Organisations and charities are invited to apply to work with the Youth Parliament and to have a representative among the 60 Members.

Talulah Thomas and Cai Thomas Phillips, former members of the Welsh Youth Parliament, hosted an online panel discussion to mark the opening of voter registration which coincided with the Urdd’s Eisteddfod T.

The panel session focused on the importance of young people’s relationship with democracy.

A month since 16- and 17-year-olds were able to vote in the Senedd 2021 Election for the first time, getting involved with the Welsh Youth Parliament is one way that young people can make sure their voices continue to be heard.

Talulah Thomas, former Member for Clwyd South, says; “Be part of a Youth Parliament which gives us a voice on the issues that matter now and in our future. Register now to be able to vote in the Election, send in your ideas for topics and I also encourage you to consider standing to be a member too. When the opportunity comes. Go for it – be part of something great!”

YOUR FUTURE –  THE ISSUES THAT MATTER

With the opening of voter registration, young people are also asked to put forward their suggestions for topics they would like to be prioritised by the next Youth Parliament. A form is available online for young people to contribute to the conversation and highlight the issues that matter most to them and their communities.

Last time, the Youth Parliament chose to prioritise three topics: Mental Health, Life Skills in the Curriculum, and Littering and Plastic Waste, holding inquiries and publishing reports to present to the Welsh Government.

Cai Thomas Phillips, former Member for West Carmarthen and South Pembrokeshire says; “Young people’s voices need to be at the heart of important decisions as we emerge from the pandemic; a better way of working, economic recovery after COVID and tackling environmental degradation. I really hope the next Youth Parliament will take their chance to look at these issues and much more. It’s an amazing opportunity for anyone to give new ideas and opinions to the decision makers.”

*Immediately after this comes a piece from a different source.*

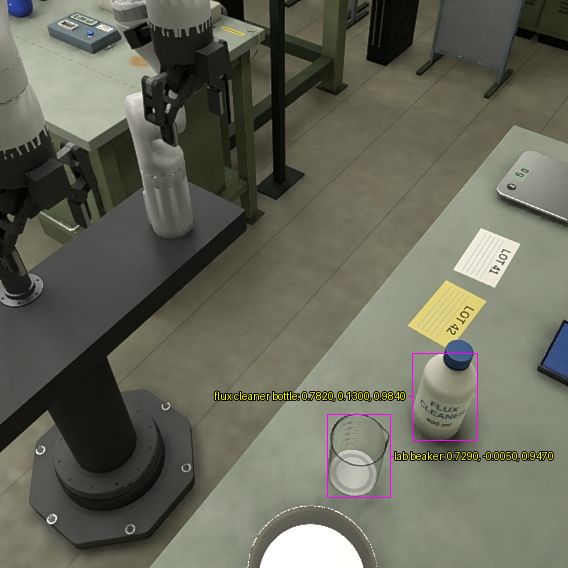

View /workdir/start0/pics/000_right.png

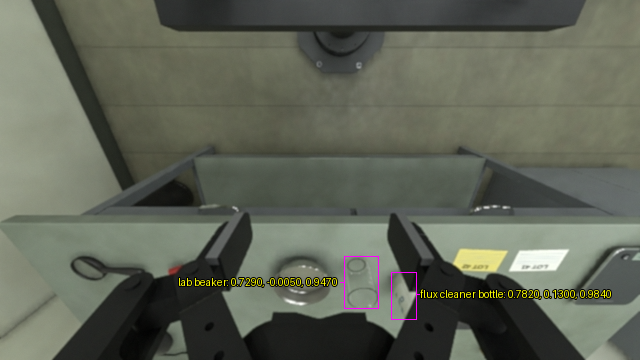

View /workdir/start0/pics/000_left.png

Llywydd of the Senedd, Elin Jones MS encouraged Wales’ young voices to get involved in their Welsh Youth Parliament; “The first Welsh Youth Parliament showed us how passionate young people are about the issues which matter to them and their communities. Their voices need to be heard now more than ever.

“I encourage young people across Wales to get involved, to register to vote and be part of the conversation about the topics that should be prioritised by the next Youth Parliament. Your voice is powerful, and your views are important to us all.”